От вокзала Дружбы мы отъехали
К следующей станции – Любовь.
Снова у него в больнице. Он читает «Убить пересмешника» Харпер Ли – и в полном восторге. Приготовил новый сборник для «Советского писателя». Хочет назвать его «Встречи и разлуки». Я робко замечаю, что название мне не очень нравится.
– А вы думаете, мне нравится?
Он спрашивает, что я делаю. Готовлю антологию поэтов двадцатых – тридцатых годов. Перечисляю, кто войдет,- Алтаузен, Дементьев.
Светлов хвалит Дементьева.
– Алтаузен слабее. Он надрывался, а Николай Дементьев говорил. Своим голосом. Искусство – это беседа. Это Пушкин, который с вами разговаривает. Не надо кричать. Читатель не глухой.
Рассказывает, как он написал стихотворение «В больнице».
– Я ночью проснулся из-за двух строк:
Кажется, меня уже почетом, Как селедку луком, окружают.Я говорю, что это подтверждает закон настоящего юмора. Чеховский «Печенег» начался с записи: «А это, рекомендую, мать моих сукиных сынов».
Юмор, шутка, анекдот у большого писателя – как маленький парашютик, вытягивающий большой – важную мысль.

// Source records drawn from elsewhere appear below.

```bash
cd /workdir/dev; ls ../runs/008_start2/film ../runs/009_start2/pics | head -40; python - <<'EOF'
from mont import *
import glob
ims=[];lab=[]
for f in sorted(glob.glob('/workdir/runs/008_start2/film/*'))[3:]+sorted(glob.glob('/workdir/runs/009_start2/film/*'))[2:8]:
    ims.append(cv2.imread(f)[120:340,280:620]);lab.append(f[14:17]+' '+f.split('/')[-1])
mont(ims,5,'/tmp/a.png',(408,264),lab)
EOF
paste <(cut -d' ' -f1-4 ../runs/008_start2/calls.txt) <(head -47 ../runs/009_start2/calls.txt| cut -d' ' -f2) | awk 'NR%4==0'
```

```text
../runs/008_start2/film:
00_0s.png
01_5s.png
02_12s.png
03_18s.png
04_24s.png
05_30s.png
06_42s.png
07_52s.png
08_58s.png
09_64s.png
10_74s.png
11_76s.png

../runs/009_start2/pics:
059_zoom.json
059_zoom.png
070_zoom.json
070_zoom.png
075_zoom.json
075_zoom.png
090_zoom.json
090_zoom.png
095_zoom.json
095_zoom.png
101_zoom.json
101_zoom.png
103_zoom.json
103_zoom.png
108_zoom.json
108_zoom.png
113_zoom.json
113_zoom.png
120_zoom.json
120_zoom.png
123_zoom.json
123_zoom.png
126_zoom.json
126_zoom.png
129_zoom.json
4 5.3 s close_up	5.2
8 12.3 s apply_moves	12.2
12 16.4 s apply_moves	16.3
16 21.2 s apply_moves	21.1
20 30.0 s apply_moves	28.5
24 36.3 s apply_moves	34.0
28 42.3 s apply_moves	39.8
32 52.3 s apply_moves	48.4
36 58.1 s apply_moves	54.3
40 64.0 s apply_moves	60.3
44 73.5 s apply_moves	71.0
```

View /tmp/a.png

Он выслушивает это без особого интереса. А когда я дохожу до маленького парашютика, слегка улыбается:
– Маленькие парашюточки…
В мае Светлов вышел из загородной больницы. В конце месяца, в воскресенье, я поехал в переделкинский Дом творчества проведать его. Он сидел в глубоком кресле у лестницы. Как всегда, вместо приветствия улыбнулся морщинками глаз и произнес свое добродушно-ироническое:
– А-а…
Кто-то подошел, попросил его почитать новые стихи. Ему не хотелось. Он сказал «пожалуйста» и как-то очень грустно прочитал:
Один атом ругался матом, и за это его исключили из молекулы.Стали хвалить два его стихотворения, напечатанные в «Юности» (1964, № 5). Он сказал, что ему нравится второе («В больнице»), а первое – «Музыка ли, пенье, что ли, эхо ли…» – растянутое и вообще обычное.
В Переделкине ему стало очень плохо, и его перевели во Вторую Градскую больницу.
Он лежит в одноэтажном корпусе, зеленом домике, окруженном деревьями, чем-то похожем на диккенсовскую больницу для бедных.
17 июня 1964 года последний день рождения Светлова. В окне его палаты деревья, зелень. Поют птицы.
Светлов уже придумал название для новой книги – вместо прежнего «Встречи и разлуки». Было это так. После долгих поисков он объявил полушутя конкурс на лучшее заглавие. Все советы он отводит решительно и убежденно:
– «Простое, как желание».
– Нет, это похоже на «Простое, как мычание».
– «Моя привилегия».
¦- Нескромно.
– «Живая капелька».
– Кокетливо.
– «Чувства в строю».
– Слишком громко.
И, не послушавшись никого, назвал книгу «Охотничий домик».